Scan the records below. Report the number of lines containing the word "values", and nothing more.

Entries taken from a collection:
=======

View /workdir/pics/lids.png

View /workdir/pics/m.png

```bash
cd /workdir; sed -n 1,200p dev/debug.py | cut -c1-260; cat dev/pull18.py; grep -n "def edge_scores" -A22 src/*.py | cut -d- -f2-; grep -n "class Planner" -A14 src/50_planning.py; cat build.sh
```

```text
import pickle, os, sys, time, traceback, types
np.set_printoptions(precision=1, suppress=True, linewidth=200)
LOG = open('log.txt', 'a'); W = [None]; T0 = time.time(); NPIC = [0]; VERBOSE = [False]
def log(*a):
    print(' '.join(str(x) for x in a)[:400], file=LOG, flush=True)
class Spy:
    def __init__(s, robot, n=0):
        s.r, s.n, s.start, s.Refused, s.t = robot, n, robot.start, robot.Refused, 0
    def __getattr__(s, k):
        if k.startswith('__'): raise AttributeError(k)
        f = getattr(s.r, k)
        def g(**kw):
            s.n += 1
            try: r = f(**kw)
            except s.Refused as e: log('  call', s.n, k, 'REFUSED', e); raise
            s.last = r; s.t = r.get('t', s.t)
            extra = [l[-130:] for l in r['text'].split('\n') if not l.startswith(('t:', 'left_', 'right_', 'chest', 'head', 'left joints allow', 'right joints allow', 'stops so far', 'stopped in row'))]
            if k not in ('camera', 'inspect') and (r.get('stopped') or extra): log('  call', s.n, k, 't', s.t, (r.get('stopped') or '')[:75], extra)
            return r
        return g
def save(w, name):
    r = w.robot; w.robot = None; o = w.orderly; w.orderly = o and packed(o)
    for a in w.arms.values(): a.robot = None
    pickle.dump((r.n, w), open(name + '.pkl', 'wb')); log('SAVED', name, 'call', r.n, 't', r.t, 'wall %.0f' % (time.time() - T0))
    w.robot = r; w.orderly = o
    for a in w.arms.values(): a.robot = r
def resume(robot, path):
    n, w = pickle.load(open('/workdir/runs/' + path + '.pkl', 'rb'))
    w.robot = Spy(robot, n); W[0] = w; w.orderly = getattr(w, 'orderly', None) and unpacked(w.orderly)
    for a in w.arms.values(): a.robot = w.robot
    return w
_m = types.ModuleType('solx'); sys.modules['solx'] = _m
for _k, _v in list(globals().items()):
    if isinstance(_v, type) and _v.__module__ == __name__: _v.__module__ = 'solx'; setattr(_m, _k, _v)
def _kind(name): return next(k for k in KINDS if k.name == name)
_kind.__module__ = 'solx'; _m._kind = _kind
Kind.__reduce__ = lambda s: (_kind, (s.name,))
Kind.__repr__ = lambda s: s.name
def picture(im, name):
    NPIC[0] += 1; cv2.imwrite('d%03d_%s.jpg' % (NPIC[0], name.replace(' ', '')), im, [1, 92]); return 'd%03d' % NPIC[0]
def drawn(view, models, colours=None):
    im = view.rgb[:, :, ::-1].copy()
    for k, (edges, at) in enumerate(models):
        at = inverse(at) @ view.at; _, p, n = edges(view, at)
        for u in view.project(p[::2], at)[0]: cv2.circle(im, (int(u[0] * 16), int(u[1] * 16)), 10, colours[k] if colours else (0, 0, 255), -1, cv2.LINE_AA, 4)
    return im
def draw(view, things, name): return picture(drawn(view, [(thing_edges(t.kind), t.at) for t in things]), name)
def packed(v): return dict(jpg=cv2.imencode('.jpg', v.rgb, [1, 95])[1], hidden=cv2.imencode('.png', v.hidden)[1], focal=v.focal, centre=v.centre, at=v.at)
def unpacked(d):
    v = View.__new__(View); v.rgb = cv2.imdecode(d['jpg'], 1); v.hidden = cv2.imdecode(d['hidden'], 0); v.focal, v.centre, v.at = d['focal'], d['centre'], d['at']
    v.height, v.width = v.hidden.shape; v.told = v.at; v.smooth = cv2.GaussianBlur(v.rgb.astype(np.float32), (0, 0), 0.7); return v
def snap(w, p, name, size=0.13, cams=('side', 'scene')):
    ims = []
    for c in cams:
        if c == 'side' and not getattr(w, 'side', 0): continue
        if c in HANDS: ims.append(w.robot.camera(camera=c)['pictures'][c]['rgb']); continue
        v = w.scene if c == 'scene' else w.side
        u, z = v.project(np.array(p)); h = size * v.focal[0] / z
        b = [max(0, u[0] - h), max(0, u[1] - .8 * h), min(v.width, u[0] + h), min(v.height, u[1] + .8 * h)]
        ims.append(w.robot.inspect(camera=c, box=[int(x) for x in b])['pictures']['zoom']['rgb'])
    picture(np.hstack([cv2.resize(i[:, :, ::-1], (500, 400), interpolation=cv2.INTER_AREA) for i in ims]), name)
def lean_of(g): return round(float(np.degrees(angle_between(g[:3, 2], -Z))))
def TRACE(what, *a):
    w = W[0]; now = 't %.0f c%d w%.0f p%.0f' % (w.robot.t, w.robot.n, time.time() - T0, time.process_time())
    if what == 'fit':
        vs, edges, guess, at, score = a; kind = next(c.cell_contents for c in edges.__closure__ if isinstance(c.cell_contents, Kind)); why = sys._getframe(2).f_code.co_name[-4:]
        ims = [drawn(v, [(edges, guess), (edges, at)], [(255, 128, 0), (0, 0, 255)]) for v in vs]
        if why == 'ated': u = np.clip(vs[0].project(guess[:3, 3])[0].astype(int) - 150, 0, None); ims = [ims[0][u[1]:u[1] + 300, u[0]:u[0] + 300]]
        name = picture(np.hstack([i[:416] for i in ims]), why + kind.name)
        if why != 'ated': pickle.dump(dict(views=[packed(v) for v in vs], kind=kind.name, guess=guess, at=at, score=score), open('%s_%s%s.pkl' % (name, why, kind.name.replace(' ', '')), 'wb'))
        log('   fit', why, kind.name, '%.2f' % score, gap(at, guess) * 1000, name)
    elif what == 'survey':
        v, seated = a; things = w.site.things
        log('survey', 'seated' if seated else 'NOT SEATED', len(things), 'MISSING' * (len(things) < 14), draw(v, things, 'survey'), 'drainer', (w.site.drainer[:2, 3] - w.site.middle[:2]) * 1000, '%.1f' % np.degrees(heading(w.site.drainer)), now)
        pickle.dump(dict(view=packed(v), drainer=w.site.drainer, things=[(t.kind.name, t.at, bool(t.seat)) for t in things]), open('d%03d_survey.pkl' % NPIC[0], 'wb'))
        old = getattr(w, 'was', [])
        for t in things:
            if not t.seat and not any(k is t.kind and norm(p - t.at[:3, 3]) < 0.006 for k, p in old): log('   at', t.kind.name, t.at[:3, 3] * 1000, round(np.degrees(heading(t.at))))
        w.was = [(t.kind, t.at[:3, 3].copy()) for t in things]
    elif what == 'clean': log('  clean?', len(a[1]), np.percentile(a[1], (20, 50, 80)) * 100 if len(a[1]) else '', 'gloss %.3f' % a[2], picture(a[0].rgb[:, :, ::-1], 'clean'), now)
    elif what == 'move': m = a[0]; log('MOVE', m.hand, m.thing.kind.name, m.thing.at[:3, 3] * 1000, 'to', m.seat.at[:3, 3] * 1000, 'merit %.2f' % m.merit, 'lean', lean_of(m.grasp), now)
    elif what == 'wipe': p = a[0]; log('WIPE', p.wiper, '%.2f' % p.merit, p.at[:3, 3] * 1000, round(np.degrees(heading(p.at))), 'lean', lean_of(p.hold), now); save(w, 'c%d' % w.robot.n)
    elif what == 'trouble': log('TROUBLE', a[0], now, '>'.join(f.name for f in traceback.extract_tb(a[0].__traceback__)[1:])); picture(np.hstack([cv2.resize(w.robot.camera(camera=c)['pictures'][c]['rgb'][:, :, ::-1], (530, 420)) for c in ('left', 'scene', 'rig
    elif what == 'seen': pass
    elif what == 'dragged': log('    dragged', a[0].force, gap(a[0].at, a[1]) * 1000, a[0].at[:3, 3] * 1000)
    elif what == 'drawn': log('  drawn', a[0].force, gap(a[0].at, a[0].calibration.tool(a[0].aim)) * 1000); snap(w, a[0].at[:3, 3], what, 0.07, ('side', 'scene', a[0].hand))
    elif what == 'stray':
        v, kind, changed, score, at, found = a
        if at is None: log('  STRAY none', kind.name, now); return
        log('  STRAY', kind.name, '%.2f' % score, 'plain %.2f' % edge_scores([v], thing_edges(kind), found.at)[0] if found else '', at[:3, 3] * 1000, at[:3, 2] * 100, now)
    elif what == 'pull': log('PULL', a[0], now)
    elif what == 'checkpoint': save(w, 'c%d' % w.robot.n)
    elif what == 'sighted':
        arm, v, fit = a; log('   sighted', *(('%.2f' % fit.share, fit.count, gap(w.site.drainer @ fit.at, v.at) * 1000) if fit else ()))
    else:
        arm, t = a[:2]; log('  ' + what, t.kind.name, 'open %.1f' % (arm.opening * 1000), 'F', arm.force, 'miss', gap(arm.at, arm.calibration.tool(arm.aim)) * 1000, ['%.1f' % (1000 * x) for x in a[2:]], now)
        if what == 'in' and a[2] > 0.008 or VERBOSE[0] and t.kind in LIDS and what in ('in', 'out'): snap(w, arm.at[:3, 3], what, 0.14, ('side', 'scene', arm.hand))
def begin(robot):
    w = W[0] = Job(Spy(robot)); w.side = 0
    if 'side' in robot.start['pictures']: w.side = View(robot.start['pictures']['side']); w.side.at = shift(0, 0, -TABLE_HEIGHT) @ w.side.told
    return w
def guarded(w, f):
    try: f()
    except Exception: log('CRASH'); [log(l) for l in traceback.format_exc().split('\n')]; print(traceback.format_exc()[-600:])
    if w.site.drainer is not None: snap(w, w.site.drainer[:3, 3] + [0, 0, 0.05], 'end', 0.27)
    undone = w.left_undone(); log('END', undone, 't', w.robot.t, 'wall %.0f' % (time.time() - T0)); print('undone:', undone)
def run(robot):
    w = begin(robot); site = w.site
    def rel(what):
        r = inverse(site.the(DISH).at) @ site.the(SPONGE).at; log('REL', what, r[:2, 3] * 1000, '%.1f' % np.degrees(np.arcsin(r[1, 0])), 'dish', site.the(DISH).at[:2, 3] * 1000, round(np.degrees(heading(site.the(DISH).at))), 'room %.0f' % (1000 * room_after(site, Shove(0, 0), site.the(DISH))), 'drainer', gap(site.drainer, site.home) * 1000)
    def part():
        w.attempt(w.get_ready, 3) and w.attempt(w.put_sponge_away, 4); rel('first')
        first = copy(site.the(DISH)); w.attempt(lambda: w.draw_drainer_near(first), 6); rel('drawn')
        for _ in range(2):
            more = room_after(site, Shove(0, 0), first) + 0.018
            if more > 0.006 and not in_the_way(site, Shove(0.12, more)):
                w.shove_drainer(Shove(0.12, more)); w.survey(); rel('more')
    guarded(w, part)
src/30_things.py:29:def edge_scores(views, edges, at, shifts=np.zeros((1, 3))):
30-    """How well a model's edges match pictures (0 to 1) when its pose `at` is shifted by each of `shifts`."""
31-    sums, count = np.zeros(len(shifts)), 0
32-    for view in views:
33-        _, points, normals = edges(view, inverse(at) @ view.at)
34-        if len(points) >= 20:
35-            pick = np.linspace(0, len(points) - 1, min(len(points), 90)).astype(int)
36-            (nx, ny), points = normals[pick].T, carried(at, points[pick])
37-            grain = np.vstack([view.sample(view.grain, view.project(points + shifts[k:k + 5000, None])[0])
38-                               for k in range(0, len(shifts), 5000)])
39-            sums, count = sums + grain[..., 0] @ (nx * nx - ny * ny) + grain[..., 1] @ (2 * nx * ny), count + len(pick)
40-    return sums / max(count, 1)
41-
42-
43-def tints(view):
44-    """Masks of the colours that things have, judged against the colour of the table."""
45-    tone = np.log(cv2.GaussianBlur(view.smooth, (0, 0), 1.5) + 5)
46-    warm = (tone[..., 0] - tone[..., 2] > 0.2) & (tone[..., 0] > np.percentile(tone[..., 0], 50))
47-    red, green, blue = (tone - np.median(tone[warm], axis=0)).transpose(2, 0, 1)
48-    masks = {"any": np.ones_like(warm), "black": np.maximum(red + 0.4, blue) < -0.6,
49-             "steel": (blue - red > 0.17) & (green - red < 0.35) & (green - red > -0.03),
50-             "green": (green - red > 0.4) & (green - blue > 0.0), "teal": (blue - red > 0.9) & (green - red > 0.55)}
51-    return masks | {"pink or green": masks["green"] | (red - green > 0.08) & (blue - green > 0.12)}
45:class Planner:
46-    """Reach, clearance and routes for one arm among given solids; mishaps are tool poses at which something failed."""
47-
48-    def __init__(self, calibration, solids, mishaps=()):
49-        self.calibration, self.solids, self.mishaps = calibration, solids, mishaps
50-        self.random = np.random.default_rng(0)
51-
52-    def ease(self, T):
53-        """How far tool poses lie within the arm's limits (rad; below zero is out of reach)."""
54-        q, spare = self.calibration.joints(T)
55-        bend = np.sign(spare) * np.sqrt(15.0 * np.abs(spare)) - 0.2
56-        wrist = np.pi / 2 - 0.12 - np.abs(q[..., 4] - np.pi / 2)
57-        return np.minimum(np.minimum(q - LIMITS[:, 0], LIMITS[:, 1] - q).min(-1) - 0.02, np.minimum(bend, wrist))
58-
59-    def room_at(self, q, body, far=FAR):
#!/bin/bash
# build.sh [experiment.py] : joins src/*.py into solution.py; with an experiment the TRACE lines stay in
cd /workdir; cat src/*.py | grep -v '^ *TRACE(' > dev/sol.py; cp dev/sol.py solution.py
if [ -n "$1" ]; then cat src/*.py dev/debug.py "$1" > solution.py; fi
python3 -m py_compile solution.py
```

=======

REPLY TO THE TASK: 3